If you don’t have this, you should first try Anything LLM and check whether you can achieve satisfactory results with this chatbot. The decisive factor is the AI language model in the chatbot anyway. And both tools offer the same range of AI language models.
By the way: Both Anything LLM and Msty allow you to select alternative embedding models. In some cases, however, the configuration becomes more complicated. You can also select online embedding models, for example from Open AI.
You don’t have to worry about accidentally selecting an online embedding model. This is because you need an API key to be able to use it.
Anything LLM: Simple and fast
Install the Anything LLM chatbot. Microsoft Defender Smartscreen may display a warning that the installation file is not secure. You can ignore this by clicking on “Run anyway.”

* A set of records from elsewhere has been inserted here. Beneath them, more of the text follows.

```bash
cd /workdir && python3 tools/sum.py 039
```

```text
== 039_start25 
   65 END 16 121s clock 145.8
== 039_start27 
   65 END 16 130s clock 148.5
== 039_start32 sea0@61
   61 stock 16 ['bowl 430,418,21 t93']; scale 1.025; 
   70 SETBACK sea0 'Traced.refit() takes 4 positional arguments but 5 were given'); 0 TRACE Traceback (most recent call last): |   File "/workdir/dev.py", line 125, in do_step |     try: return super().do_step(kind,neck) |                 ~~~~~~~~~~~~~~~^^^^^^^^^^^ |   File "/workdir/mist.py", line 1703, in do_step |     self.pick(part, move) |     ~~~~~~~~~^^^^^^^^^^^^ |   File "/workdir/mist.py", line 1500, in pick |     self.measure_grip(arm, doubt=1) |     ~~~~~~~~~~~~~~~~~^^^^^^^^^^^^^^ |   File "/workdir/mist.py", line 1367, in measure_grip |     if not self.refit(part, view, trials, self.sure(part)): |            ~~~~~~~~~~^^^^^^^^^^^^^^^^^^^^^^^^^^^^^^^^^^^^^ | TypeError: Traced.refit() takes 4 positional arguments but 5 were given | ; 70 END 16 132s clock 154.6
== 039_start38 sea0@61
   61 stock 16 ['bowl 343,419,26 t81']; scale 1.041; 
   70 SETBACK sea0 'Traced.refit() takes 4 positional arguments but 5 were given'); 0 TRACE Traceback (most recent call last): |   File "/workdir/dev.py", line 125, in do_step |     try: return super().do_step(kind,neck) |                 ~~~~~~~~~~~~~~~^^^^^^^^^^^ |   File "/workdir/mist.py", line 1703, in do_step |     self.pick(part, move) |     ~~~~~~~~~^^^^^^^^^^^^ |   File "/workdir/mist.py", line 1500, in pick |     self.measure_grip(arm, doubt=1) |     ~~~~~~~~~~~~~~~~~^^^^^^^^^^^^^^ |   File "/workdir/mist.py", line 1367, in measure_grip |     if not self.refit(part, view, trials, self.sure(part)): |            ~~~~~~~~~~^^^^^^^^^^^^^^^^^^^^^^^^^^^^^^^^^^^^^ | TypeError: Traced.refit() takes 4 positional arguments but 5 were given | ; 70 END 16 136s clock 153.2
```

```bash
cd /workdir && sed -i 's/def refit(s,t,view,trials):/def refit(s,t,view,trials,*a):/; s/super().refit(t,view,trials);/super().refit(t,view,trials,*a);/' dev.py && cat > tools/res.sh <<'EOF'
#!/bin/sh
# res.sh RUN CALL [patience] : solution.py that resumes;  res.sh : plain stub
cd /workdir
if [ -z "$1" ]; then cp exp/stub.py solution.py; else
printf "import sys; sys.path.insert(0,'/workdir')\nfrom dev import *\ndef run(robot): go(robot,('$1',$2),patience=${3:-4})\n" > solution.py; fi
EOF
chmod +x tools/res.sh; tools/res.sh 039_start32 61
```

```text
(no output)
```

After installation, select an AI language model in Anything LLM. We recommend Gemma 2 2B to start with. You can replace the selected model with a different one at any time later (see “Change AI language model” below).
Now create an area in the configuration wizard or later by clicking on “New workspace” in which you can import your own documents. Give the workspace a name of your choice and then click on “Save.”
The new workspace now appears in the left bar of Anything LLM. Click on the icon to the left of the cogwheel symbol to import your document for the AI. In the new window, click on “Click to upload or drag & drop” and select your documents.
After a few seconds, they will appear in the list above the button. Click on your document again and select “Move to Workspace,” which will move the documents to the right.
A final click on “Save and Embed” starts the embedding process, which may take some time depending on the size of the documents and the speed of your PC.
Tip: Don’t try to read the last 30 years of PCWorld as a PDF right away. Start with a simple text document and see how long it takes your PC. This way you can quickly assess whether a more extensive scan is worthwhile.
Once the process is complete, close the window and ask the chatbot your first question. In order for the chatbot to take your documents into account, you must select the workspace you have created on the left and then enter your question in the main window at the bottom under “Send a message.”
Change the AI language model: If you would like to select a different language model in Anything LLM, click on the key symbol (“Open Settings”) at the bottom left and then on “LLM.” Under “LLM provider,” select one of the suggested AI models.
The new models from Deepseek are also offered. Clicking on “Import model from Ollama or Hugging Face” gives you access to almost all current, free AI models.
Downloading one of the models can take some time, as they are several GB in size and the download server does not always deliver quickly. If you would like to use an online AI model, select it from the drop-down menu below “LLM provider.”
Tips for using Anything: Some Anything LLM menus are a little tricky. Changes to the settings usually have to be confirmed by clicking on “Save.”
However, the button for this quickly disappears from view on longer configuration pages. This is the case, for example, when changing the AI models under “Open Settings > LLM.”
Anyone who forgets to click the button will probably be surprised that the settings are not applied. It is therefore important to look out for a “Save” button every time you change the configuration.
In addition, the user interface in Anything LLM can be at least partially switched to another language under “Open settings > Customize > Display Language.”

We also switched on the ChatGPT 4o online language model as a test, with perfect results for questions about our supplementary dental insurance contract and other documents.